Fans of roller coasters and water slides would love traveling by pneumatic tubes. You shoot through the pitch dark, bumping and spinning until you have no idea which way is up—especially if you’ve left your sense of direction in a
I’m not a fan of roller coasters.
I lay there stunned, facedown, my cheek pressed against the plastic, trying to get used to the light and the silence before I faced the job of rocking the door free. I had just about caught my breath when my pneum lurched.
It was Marc. He slid my door open. “Wasn’t that awesome? Better than snowboarding!” He held out his hand and pulled me out.
“Thanks,” I said, leaning against the edge of the wire basket.
There was something funny about Marc—he looked different. He frowned at me appraisingly. “You’re so tall,” he said.
I laughed. “Yeah, six whole inches,” I said, but I knew what he meant. Aaron had made us both the right size to fit snugly in the pneums, which meant we were exactly the same height. It was weird being the same height as a basketball star. It made me feel impossibly tall.
The pipes rattled ominously overhead. “We better move before we get hit on the head with a pneum,” said Marc.
We climbed out of the basket. Marc gave me a leg up. We might be the same size, but he was still way stronger. We emptied the pneums and stuffed our backpacks with the string, paper clips, and other supplies. Marc tied one end of a length of twine to the basket, tossed the other end off the shelf, and climbed down.
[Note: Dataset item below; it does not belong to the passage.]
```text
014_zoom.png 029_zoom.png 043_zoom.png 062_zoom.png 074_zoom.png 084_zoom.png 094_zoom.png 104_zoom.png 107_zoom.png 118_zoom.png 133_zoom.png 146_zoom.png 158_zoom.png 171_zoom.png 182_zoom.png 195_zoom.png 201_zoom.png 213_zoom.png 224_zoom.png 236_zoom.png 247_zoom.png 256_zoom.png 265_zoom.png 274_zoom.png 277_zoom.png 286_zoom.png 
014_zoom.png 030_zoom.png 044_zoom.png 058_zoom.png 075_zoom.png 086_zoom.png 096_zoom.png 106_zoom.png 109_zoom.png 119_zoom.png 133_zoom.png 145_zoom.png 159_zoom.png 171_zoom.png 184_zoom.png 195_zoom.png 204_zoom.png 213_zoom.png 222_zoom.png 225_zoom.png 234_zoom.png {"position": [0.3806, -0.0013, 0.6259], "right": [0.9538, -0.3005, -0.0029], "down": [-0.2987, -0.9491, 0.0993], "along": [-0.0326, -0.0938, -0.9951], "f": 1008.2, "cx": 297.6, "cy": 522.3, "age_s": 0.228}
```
“Come on, Elizabeth,” he called up from the floor.
“Ack. It’s a long way down!” Rope climbing was never my favorite part of gym.
“Loop the rope around one leg and take your weight with your feet,” said Marc. “Good—no, your feet! Not your hands, your feet!”
I scraped my palms pretty badly—it’s amazing how rough a piece of ordinary string can feel when you’re only six inches tall—but I reached the floor without falling. “Where now?” I said.
“Call number I *GC 683.32 G65—this way.”
Dust flew up and resettled at our feet; it was like walking through feathers and packing peanuts. Was the floor always this dusty?
Marc grabbed my elbow as I made yet another wrong turn. “Over here,” he said. He stopped in front of a gray metal locker the height of the Rockefeller Center Christmas tree.
“Great,” I said. “How are we going to get the door open?”
“Lasso the handle,” said Marc, tying a loop in the string.
He was pretty good at throwing the lasso, but it kept slipping off the handle. “Enough,” I said eventually. “It’s not working.”
“Got any better ideas?” he said. “It’s not like I can fly.”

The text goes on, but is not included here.